History
- Name: 1863–1889: Alexandra; 1889: Elise Schultze; ca. 1899: Amelie;
- Owner: 1863–1889: London and North Western Railway; 1889: F. Schultze, Rostock;
- Operator: 1863–1889: London and North Western Railway
- Port of registry: London
- Builder: John Laird, Birkenhead
- Yard number: 305
- Launched: 1863
- Out of service: 1902
- Identification: British ON 48563
- Fate: Stranded 1902

General characteristics
- Tonnage: 703 gross register tons (GRT)
- Length: 226.6 ft (69.1 m)
- Beam: 28.3 ft (8.6 m)
- Draught: 16 ft (4.9 m)

= PS Alexandra (1863) =

British steamship

PS Alexandra was a paddle steamer passenger vessel operated by the London and North Western Railway from 1863 to 1889.

==History==

She was built by John Laird, Birkenhead for the London and North Western Railway in 1863. He maiden voyage was on Saturday 28 November 1863 when she sailed from Holyhead to Dublin Quay in 4 hours 20 minutes. The return journey took 4 hours 36 minutes. The report in the Liverpool Mercury on 1 December 1863 states that this was the fastest crossing to date.

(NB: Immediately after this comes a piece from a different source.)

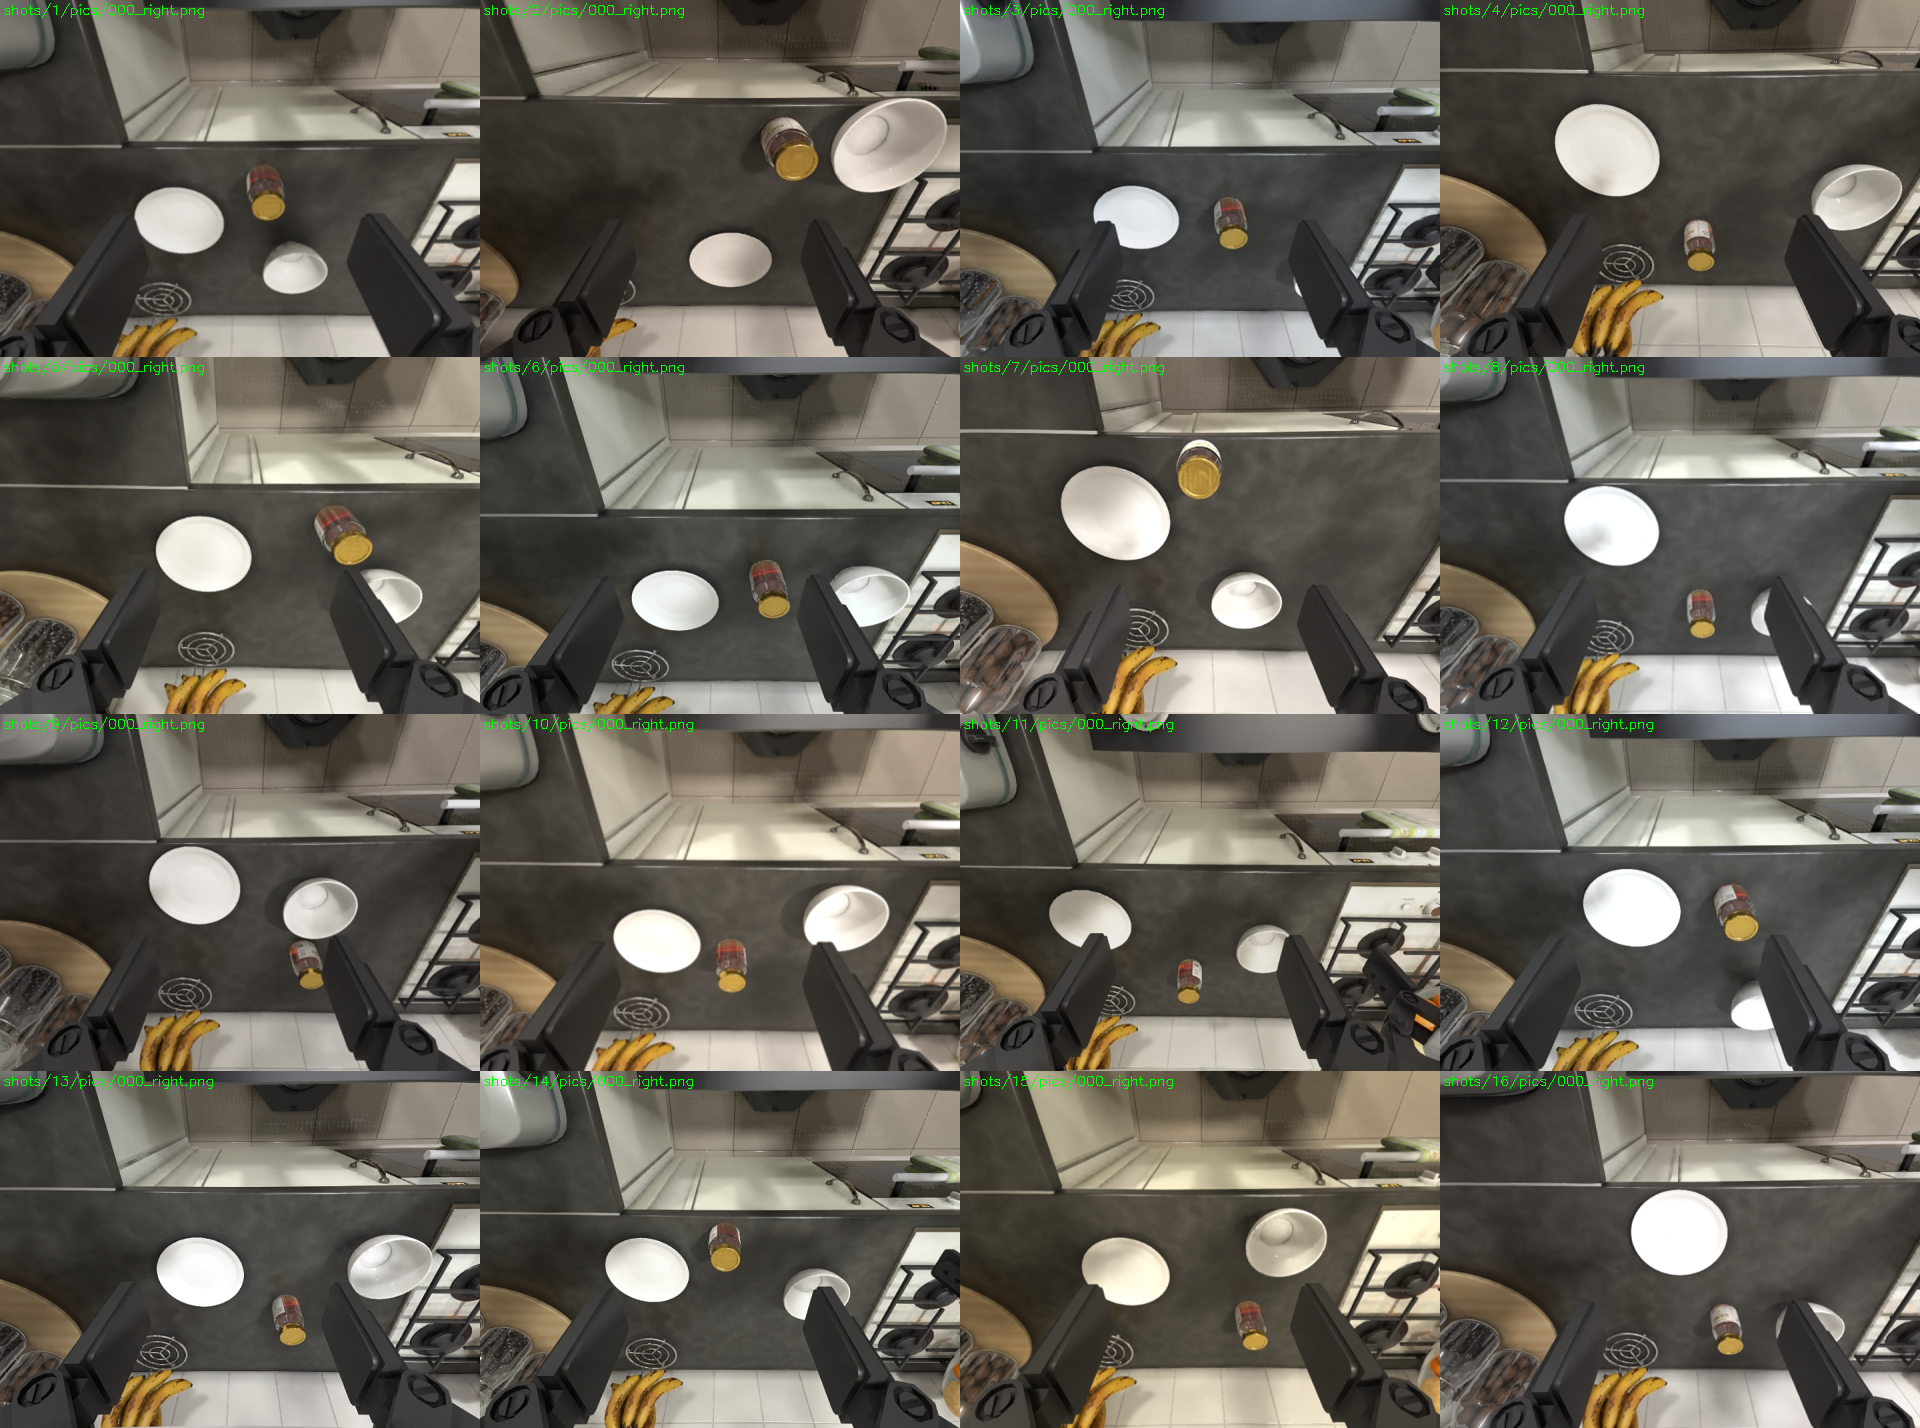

On 5 August 1886 she was in collision with the Mail Steamer Munster of the City of Dublin Steam Packet Company in the Irish Sea. On Wednesday 26 October 1887, she was involved in another accident when leaving Holyhead port she was struck by large waves in the side which drove in the bulkheads. One man, John Fleming of Lavallyroe, County Mayo, was crushed to death and three others were seriously injured.

Sold in 1889 to F Schultze, Rostock. Converted to a barque and renamed Elise Schultze. On a voyage from Cardiff to Buenos Aires, on 13 October 1890 she put into St. Michael's having suffered an explosion on 10 October.

She was sold in Hamburg in 1896. By 1899 she was owned by Mme Naro Ertaud of St. Nazaire as the Amelie. She was lost by stranding in 1902.